The Texas Beer Company brewery and taproom, opened in 2016, has been a catalyst for the city’s revitalization. Housed in the graceful, fully renovated McCrory Timmerman building—three older buildings joined under one roof in 1911—the brewery sits on a corner that has been the site of a mercantile store, a department store, and a diner. Today, loft apartments occupy the top floor and a gallery, barbershop, coffee bar, farm-to-market deli, winery tasting room, and the taproom fill out the street level. An awning covers the sidewalk all the way around (you can take your beer outside, just stay under the awning). The beer is excellent—I’m partial to the Blacklands Porter—the staff and patrons are Texas-friendly, and there is live music on weekends, when you may also find barbecue from one of the award-winning local joints (for the record, they’re all good). There is a limited bar menu during the week.

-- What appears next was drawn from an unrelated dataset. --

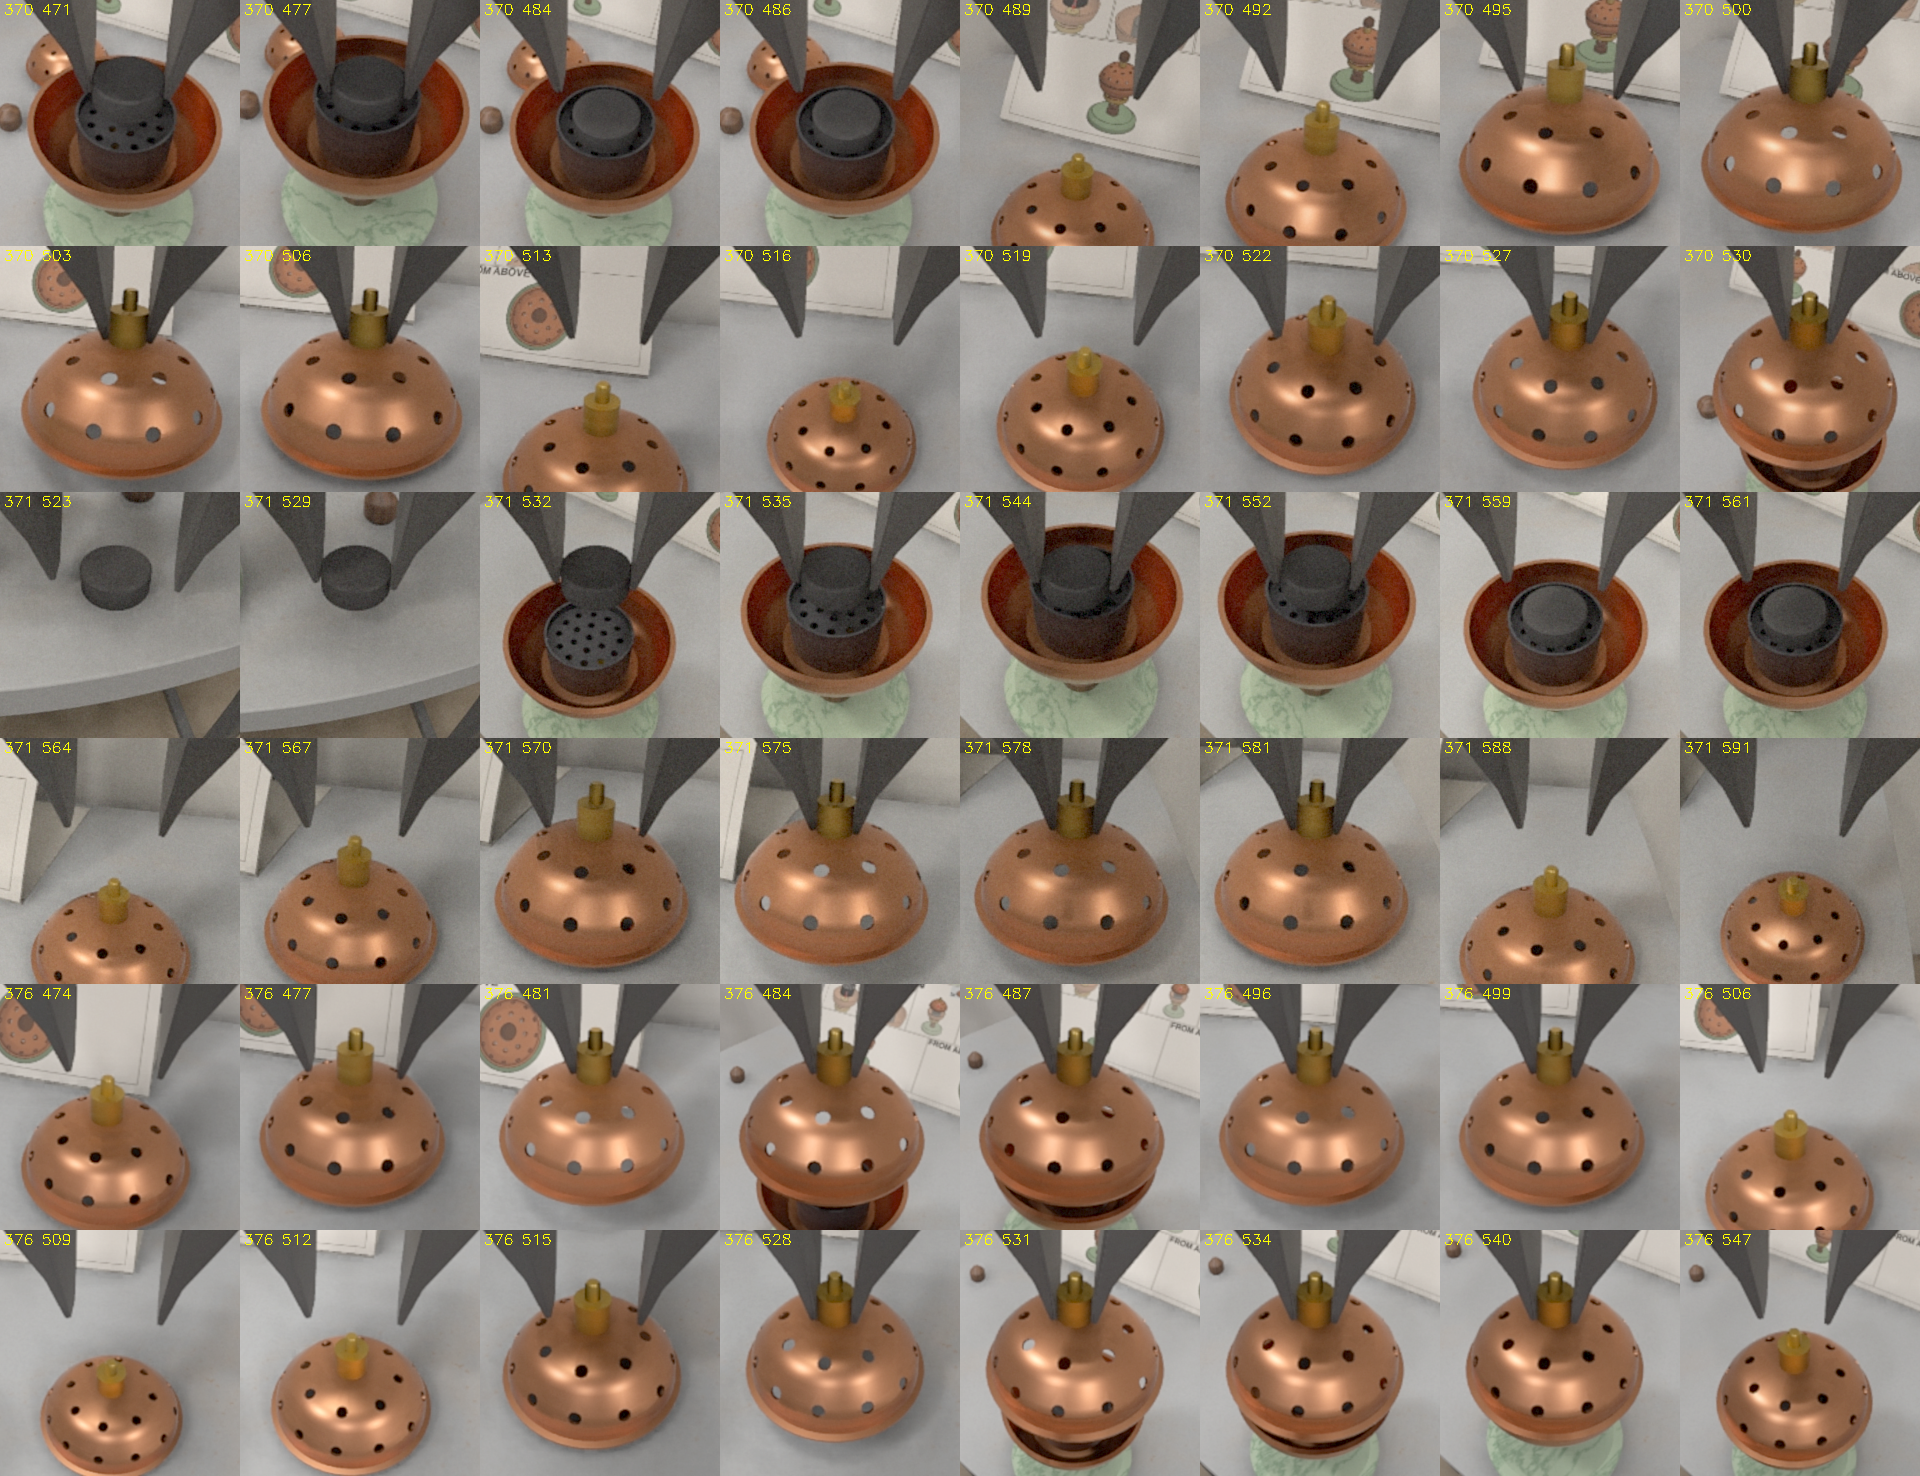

A fairly typical largemouth bass from the Hairy Man Road reach of the stream.

The Outlaw Sam Bass

The outlaw Sam Bass met his end in Round Rock. Originally from Indiana, Bass drifted from job to job along the post–Civil War frontier, eventually settling in Denton, north of Dallas. After driving a herd of cattle to market and gambling away the owners’ profits in frontier saloons, he turned to banditry.

As a member of the “Black Hills Gang,” he scored big with a Nebraska train robbery that netted $60,000—worth more than $1.4 million in 2018.

Bass returned to Denton and soon enough to robbing stagecoaches and trains. Eventually, with the Texas Rangers hot on his trail, he made his way down to Round Rock, where he planned to rob the Williamson County Bank. On July 19, 1878, Bass and his accomplices rode into town to scout the area. They entered Koppel’s (Kopperal’s) General Store, newly opened on the corner of Main and Mays, with the intention of buying some tobacco.

Williamson County Deputy Sheriff A. W. Grimes noticed that Bass, whom he did not recognize, was carrying two pistols—one more than the law allowed—and approached him to confiscate the illegal weapon. The gang shot Grimes dead before the deputy could draw his own gun.

The shootout moved into the street, and Texas Ranger Sergeant Richard Ware, getting a shave a few buildings down, ran out with his face still lathered and fired at the outlaws, striking Bass. The wounded bandit was found in a pasture the next day and taken into custody; he died of his wounds in Round Rock on his birthday, July 21. He was 27 years old. His last words, according to some sources, were “The world is a bubble, trouble wherever you go.”

Bass is buried in Round Rock Cemetery under a rather grand marker inscribed, cryptically, A brave man reposes in death here. Why was he not true? The Koppel building still stands, just two-and-a-half blocks east of Living Waters Fly Fishing.